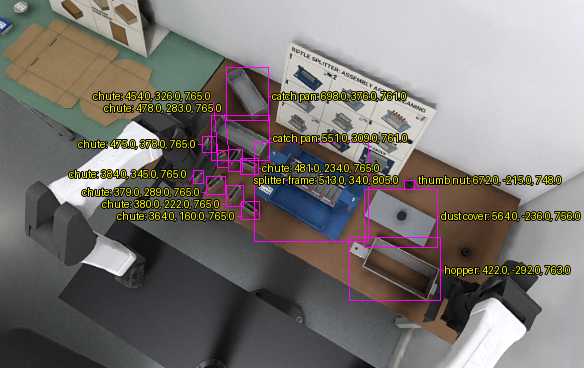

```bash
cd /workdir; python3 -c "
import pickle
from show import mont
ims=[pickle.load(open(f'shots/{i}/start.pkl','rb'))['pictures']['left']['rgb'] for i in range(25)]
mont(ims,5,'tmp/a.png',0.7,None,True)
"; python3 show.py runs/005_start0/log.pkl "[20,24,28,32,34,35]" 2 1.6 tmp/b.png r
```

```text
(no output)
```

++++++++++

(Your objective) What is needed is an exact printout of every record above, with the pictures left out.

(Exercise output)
```bash
cd /workdir; python3 -c "
import pickle
from show import mont
ims=[pickle.load(open(f'shots/{i}/start.pkl','rb'))['pictures']['left']['rgb'] for i in range(25)]
mont(ims,5,'tmp/a.png',0.7,None,True)
"; python3 show.py runs/005_start0/log.pkl "[20,24,28,32,34,35]" 2 1.6 tmp/b.png r
```

```text
(no output)
```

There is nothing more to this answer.